Japanese politicians at the time said there were no Korean politicians to talk to. Although there were exchanges between younger legislators, their influence was meager. Mr. Roh’s government has been inclined to consider official diplomatic channels more important than unofficial diplomacy.
At present, relations between the governments of South Korea and Japan are in rough seas. The fundamental reason, of course, lies in the Japanese propensity for creating controversy through Prime Minister Junichiro Koizumi’s visits to Yasukuni Shrine, distortion of history textbooks and efforts to get territorial rights over the Dokdo Islets.
But it can also be pointed out that the reason the situation has been aggravated lies in the absence of mediation through pipeline diplomacy.
Pipeline diplomacy has often been criticized, because officials intervene diplomatically for political, rather that national, interests. But it has at times played a bigger role than official diplomacy.
In a sense, it is natural that the politicians responsible for state affairs should assume a bigger diplomatic role for the national interest. To do so, they must broaden exchanges with influential people overseas and consolidate friendships.
Almost half of Japan’s politicians rush to the United States when their parliamentary sessions are over, to create and maintain diplomatic pipelines.
Some people point out that since Japan is under the parliamentary cabinet system, its politicians are active in diplomatic activities - but it is just as true of the United States, which is under a presidential system.
President Roh Moo-hun announced on Tuesday that South Korea would take stern action against Japan in connection with the Dokdo issue. Stern action, however, is effective only when backed up by diplomatic strength.
In “The Art of War,” the Chinese classic that President Hu Jintao of China presented to President George W. Bush during his recent visit in Washington, Sun Tzu described the strategy of winning a war without military confrontation. This is considered the best military strategy.
In international relations, diplomacy is also a means of war. And diplomacy is not the monopoly of the government, but a total war in which the whole nation should have a role.
What is the situation with us? I wonder whether there are politicians [in Korea] who pay much attention to diplomacy. Is the criticism that they are too focused on domestic politics too harsh? Moreover, when politicians are reshuffled on a large scale, existing unstable pipelines are often disconnected. The government and the governing party are not interested in utilizing the diplomatic pipeline of the opposition and the opposition does not want to help the government, because they are bound to their own party interests.
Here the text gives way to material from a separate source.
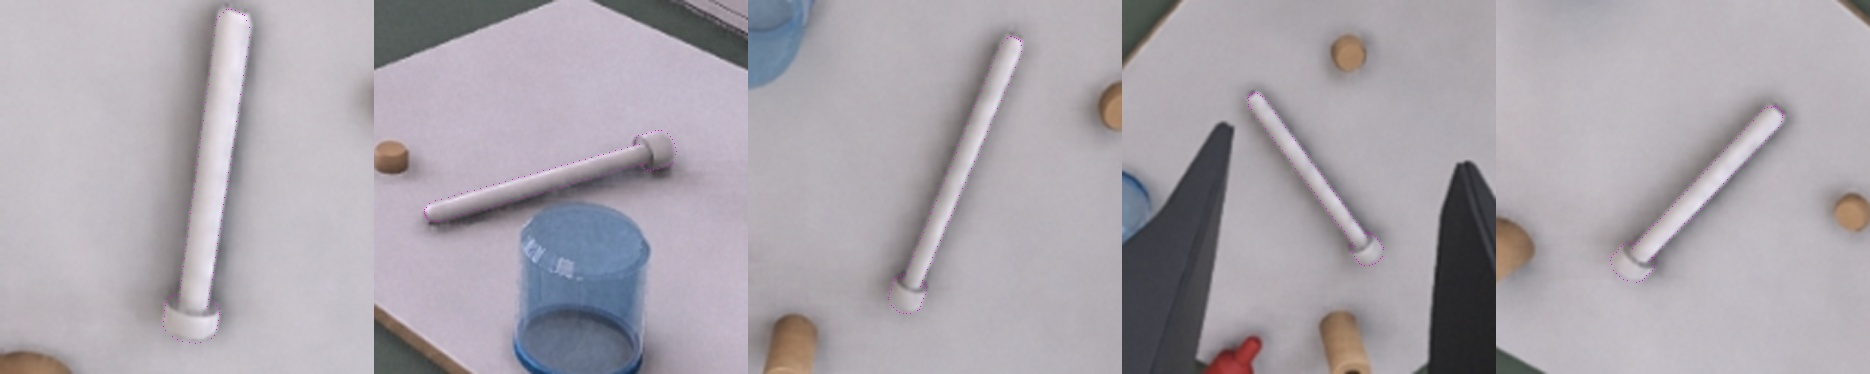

In 2003, Mr. Koizumi sent former Prime Minister Ryutaro Hashimoto to Arabic countries and former Foreign Minister Komura Masahiko to the Eropean Union as special envoys to get agreement for the dispatch of Self-Defense Forces to Iraq. The two were political rivals who contested the leadership of the Liberal Democratic Party, but on this occasion they worked in unity for the national interest. Bill Richardson, the governor of New Mexico and an influential Democratic Party politician, visited Pyongyang using a U.S. military plane. President Bush provided it in an effort to resolve the North Korean nuclear problem with the help of Mr. Richardson, who is an expert on North Korean affairs.
It is time to unfold a broader diplomacy in which our politicians establish a variety of reliable diplomatic pipelines with leaders of other countries and for the government to utilize them intelligently.

* The writer is an editorial writer of the JoongAng Ilbo.